Следующим эпистолярным документом стало письмо Булгакова Горькому, с которым после истории с ненапечатанным жэзээловским «Мольером» Булгаков попытался увидеться, написав ему еще в августе 1933 года коротенькое письмецо с просьбой о встрече, однако аудиенция не состоялась. 9 сентября Е. С. Булгакова записала в дневнике: «В антракте у М. А. встреча с Горьким и Крючковым. Крючков сказал, что письмо М. А. получено (от 5 августа, что ли?), что Алексей Максимович очень занят был, как только освободится… – „А я думал, что Алексей Максимович не хочет принять меня“. – „Нет, нет!“» [21; 17] Но прошло еще больше полугода, встречи так и не было, и вот теперь, 1 мая 1934 года, Булгаков отправил Горькому письмо с просьбой поддержать его в двухмесячной заграничной поездке, в том деле, которое имеет для него «действительно жизненный и писательский смысл».
«Я в такой мере переутомлен, что боюсь путешествовать один, почему и прошу о разрешении моей жене сопровождать меня.
Я знаю твердо, что это путешествие вернуло бы мне работоспособность и дало бы возможность, наряду с моей театральной работой, написать книгу путевых очерков, мысль о которых манит меня.
За границей я никогда не был» [13; 321].
Книга путевых очерков здесь упомянута далеко не случайно. Примерно год спустя после этой истории Булгаков, согласно донесению кого-то из тайных осведомителей, говорил: «Я хотел начать снова работу в литературе большой книгой заграничных очерков. Я просто боюсь выступать сейчас с советским романом или повестью. Если это будет вещь не очень оптимистическая – меня обвинят в том, что я держусь какой-то враждебной позиции. Если это будет вещь бодрая – меня сейчас же обвинят в приспособленчестве и не поверят. Поэтому я хотел бы начать с заграничной книги – она была бы тем мостом, по которому мне надо шагать в литературу» [127; 379].

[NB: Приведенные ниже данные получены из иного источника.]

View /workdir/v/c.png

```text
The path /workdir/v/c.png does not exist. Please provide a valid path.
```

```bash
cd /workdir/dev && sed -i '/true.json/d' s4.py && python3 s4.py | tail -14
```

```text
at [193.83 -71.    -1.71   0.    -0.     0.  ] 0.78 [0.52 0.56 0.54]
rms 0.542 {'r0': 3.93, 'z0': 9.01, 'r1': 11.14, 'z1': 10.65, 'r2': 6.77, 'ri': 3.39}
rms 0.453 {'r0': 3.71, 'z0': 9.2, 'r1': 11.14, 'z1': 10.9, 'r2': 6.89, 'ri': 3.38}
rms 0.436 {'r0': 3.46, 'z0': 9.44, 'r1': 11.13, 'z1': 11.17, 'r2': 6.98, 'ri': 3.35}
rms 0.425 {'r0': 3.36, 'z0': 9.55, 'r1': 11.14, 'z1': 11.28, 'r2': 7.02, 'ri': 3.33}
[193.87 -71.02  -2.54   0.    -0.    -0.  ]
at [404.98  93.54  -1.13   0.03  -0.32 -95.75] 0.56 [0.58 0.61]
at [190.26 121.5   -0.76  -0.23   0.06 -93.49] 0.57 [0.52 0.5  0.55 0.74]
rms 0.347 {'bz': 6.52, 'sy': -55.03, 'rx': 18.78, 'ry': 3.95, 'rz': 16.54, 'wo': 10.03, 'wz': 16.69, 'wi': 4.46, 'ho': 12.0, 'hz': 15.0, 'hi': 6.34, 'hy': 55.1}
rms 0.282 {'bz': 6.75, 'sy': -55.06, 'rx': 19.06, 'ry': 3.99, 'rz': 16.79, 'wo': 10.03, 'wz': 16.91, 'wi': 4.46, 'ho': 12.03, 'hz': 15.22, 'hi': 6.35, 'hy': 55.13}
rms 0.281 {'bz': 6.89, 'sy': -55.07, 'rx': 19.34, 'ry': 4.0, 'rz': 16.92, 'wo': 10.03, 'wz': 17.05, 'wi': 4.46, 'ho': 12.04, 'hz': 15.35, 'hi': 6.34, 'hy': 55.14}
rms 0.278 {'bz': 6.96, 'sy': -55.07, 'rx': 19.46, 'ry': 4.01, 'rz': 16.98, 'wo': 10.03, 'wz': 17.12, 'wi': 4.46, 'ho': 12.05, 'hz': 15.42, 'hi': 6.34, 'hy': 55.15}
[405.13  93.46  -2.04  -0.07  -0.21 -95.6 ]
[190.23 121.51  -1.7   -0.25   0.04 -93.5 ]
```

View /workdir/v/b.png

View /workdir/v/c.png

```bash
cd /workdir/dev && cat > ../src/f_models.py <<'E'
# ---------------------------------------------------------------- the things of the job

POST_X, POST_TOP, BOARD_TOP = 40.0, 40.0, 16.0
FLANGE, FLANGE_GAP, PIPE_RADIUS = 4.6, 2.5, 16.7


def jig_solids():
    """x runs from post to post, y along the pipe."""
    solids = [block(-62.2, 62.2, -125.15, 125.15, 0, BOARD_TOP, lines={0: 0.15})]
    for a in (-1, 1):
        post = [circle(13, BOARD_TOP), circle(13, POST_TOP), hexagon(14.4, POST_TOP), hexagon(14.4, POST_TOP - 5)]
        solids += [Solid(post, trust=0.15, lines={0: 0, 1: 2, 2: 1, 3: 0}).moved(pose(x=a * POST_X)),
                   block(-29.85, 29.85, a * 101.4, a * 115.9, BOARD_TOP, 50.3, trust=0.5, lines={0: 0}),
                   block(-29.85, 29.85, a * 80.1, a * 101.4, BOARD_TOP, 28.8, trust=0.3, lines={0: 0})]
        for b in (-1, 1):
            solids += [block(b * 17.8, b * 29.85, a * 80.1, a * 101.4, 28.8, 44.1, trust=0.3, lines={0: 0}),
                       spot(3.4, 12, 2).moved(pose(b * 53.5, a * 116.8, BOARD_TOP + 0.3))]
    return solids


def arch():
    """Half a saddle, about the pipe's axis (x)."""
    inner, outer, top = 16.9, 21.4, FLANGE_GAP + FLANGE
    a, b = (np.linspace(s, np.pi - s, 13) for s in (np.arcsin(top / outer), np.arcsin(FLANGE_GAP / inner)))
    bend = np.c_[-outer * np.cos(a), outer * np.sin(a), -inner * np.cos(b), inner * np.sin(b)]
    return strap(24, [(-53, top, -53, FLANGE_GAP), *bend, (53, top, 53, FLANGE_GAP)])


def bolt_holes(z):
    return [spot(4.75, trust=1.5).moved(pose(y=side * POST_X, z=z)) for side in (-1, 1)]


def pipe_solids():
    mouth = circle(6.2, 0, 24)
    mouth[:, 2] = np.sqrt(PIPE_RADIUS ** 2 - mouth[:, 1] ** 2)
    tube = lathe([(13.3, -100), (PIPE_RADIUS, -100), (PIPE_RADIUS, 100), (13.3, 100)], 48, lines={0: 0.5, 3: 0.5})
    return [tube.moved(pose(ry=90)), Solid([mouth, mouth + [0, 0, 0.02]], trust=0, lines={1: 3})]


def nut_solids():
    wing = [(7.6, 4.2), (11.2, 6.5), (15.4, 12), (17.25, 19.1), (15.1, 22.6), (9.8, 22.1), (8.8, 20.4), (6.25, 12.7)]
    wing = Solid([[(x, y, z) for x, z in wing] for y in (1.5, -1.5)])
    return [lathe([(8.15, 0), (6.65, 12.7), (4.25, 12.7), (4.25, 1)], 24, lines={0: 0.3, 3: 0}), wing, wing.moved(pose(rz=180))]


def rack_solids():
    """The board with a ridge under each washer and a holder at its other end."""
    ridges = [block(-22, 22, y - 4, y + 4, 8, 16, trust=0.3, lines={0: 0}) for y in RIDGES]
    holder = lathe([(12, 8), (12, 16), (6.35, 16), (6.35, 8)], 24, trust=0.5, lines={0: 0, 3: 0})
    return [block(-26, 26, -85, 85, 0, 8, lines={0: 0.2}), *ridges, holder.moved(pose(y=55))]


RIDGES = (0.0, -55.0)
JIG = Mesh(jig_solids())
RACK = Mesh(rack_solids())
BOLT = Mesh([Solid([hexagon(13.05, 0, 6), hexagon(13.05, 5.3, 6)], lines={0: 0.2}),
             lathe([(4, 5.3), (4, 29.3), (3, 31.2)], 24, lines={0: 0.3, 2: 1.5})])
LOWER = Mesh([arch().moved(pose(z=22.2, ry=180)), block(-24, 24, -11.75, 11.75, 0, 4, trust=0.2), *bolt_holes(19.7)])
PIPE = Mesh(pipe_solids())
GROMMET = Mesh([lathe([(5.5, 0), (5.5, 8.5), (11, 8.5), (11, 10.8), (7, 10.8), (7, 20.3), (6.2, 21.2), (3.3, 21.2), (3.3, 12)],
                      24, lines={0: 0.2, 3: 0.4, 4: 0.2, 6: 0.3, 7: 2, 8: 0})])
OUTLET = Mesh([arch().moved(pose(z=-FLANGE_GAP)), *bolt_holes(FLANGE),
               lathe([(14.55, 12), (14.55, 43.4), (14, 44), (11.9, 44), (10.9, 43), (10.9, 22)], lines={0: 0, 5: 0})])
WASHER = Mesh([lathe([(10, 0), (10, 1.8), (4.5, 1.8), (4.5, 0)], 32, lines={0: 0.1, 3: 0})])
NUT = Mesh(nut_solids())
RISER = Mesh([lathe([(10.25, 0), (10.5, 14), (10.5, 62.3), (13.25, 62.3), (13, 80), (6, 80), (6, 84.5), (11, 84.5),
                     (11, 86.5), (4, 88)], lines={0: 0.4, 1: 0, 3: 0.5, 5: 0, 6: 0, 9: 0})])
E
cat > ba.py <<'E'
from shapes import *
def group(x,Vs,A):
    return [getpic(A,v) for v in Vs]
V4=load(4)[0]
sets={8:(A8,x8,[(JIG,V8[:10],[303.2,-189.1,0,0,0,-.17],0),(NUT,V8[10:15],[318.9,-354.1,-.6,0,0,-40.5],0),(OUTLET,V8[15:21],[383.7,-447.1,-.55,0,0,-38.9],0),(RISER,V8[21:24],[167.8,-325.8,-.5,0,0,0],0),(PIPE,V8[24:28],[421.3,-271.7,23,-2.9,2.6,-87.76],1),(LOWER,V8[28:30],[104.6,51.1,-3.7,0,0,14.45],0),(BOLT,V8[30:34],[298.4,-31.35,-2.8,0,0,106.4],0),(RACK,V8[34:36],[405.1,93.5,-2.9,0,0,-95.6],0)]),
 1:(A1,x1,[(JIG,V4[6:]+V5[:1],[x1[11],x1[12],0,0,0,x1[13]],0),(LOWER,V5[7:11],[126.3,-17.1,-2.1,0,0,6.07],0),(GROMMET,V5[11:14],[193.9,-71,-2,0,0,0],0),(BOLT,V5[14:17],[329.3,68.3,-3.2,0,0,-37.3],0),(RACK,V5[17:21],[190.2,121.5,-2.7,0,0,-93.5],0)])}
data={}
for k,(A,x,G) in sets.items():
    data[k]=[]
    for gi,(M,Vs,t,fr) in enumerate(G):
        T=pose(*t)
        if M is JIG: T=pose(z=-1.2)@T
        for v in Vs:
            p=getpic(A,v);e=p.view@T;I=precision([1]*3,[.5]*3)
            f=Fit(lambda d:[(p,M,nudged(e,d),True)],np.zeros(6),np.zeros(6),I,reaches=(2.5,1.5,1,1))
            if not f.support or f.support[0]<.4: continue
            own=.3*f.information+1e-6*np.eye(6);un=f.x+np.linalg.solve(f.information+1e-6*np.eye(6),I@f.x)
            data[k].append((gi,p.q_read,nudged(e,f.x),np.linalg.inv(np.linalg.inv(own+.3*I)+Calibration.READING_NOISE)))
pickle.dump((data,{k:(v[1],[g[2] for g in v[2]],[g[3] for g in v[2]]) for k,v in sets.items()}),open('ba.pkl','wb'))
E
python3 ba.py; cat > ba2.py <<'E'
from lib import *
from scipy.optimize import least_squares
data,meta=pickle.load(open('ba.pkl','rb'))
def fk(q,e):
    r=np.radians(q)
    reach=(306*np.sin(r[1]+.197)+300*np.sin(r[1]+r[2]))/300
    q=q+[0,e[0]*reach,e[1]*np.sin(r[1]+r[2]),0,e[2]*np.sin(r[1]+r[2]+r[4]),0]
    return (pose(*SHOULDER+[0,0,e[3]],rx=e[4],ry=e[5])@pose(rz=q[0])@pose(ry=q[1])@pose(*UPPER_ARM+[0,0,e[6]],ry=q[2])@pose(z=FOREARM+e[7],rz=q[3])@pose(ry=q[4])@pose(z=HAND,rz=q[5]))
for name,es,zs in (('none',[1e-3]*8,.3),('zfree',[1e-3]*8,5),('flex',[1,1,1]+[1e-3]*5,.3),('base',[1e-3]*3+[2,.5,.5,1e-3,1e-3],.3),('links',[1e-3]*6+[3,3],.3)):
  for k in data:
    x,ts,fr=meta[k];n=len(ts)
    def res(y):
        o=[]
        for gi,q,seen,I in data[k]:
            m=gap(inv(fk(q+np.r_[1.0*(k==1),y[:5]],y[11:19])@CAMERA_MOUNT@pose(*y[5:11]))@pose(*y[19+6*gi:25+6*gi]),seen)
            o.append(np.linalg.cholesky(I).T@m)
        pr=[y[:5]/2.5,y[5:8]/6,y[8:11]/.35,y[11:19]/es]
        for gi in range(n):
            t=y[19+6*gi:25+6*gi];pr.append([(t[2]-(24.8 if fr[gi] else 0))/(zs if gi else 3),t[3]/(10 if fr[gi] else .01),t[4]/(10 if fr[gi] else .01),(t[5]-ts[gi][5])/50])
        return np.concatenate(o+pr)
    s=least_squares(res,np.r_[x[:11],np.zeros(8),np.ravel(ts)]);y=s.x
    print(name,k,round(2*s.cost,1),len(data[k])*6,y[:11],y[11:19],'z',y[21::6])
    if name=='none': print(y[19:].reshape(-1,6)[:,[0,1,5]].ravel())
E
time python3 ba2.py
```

Своя логика в этих рассуждениях была, и резоны собравшегося вернуться в литературу Булгакова могли быть более подробно изложены и обсуждены в беседе с Горьким, если бы… если бы эта беседа состоялась. Но ответа с Малой Никитской, где поселился Горький, не последовало. «Что-то такое там случилось, вследствие чего всякая связь прервалась. Но догадаться нетрудно: кто-то явился и что-то сказал, вследствие чего там возник барьер» [13; 345], – писал позднее Булгаков Вересаеву, но тем не менее дело с заграницей в первой половине мая 1934 года продолжало двигаться, и даже смерть сына Горького Максима – событие, поставившее щепетильного Булгакова в затруднительное положение, поскольку он не знал, стоит или нет выражать Горькому соболезнование («16 мая. Были 14-го у Пати Попова. Он уговаривал – безуспешно – М. А., чтобы он послал Горькому соболезнование. Нельзя же, правда, – ведь на то письмо ответа не было» [21; 45]), даже этот факт на булгаковских делах на первый взгляд никак не сказался.